As his customers made their selections, Mr. Bertelli would place them on the scale that hung from the back of his truck. He would put the produce in a brown paper bag, call out the price and with the pencil that he had sandwiched between his head and right ear, he would mark it on the bag after he had wet the tip of the pencil with his tongue.
“Mr. Bertelli. Do you have any watermelon?”, I asked. (I didn’t see any in his truck – but I was hopeful). I loved watermelon.
“Notta taday”, he said in his heavy Italian accent. “But Ima pretty sure we gonna havea next week.” And he reached into one of the baskets and handed me a beautiful large plum. He said, “Take – issa good.” I took the plum and thanked him. The plum was juicy and sweet.
Monday of the next week brought Mr. Bertelli back on his route. No watermelon. Wednesday – still no watermelon. Friday – it had to be the day. But as grandma and I went down to look at his produce, I could see from a distance there were no watermelons on the truck. Utter disappointment. I was sure that today I would enjoy the first watermelon of the summer.
“Mr. Bertelli”, I said. “I thought you were going to have watermelon this week.” He smiled at me and said, “I gotta. I gotta lottsa watermelon – butta not on dissa truck. My son, Vincenzo he a coming wid dem in about 10 minute. He gotta truck is nothing butta watermelon.” And sure enough Vincenzo came as promised, his truck loaded with huge, wonderful watermelons – $1.00 each.

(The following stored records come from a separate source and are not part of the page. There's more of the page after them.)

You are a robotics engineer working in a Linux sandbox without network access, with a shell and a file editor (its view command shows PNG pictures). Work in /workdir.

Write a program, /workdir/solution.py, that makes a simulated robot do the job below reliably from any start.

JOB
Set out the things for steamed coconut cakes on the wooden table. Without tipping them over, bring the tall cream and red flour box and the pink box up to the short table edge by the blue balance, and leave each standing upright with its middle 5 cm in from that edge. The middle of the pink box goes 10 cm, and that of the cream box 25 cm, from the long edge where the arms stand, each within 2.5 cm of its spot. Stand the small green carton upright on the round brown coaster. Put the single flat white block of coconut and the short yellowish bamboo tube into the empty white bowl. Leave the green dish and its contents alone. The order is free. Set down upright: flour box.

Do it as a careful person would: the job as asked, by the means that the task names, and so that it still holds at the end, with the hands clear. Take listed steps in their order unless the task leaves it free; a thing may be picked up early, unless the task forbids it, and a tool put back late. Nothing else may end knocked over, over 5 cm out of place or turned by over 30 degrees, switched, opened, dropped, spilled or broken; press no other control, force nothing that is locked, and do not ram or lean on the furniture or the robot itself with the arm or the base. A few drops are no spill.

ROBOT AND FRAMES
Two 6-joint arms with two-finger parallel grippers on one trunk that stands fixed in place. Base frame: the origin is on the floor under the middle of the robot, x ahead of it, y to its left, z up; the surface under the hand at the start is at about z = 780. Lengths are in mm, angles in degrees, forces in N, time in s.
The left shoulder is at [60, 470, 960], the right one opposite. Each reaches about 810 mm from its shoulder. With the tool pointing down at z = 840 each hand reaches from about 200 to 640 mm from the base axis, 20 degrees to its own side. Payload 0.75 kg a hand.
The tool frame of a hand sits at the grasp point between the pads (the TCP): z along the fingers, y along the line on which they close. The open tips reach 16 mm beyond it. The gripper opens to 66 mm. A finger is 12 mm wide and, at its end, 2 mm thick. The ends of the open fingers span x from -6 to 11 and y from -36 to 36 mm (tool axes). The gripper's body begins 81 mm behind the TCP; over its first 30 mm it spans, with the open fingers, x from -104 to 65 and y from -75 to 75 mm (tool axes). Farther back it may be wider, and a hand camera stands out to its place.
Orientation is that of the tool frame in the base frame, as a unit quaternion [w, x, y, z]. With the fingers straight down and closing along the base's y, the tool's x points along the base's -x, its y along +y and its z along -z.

Grandma and I selected one – but it was so big and heavy we had to ask Joe to drive it back to our cabin in his pickup truck.
Grandma carved the watermelon in quarters and then cut a generous slice for each of us. She put my piece on a dinner plate and I went to it, nibbling a bit off the top and working my way through the melon down to the rind, the juice from the delicious fruit dribbling down my face and chin. I was in heaven!
For the next six weeks we bought watermelons from Mr. Bertelli. And then the season was over. There would be no more until the next summer.
I still love watermelon. But now, no matter the time of year, I can usually find it in the store. It’s always summer somewhere.
Perhaps for that reason, it just doesn’t taste quite as sweet as when I was a child.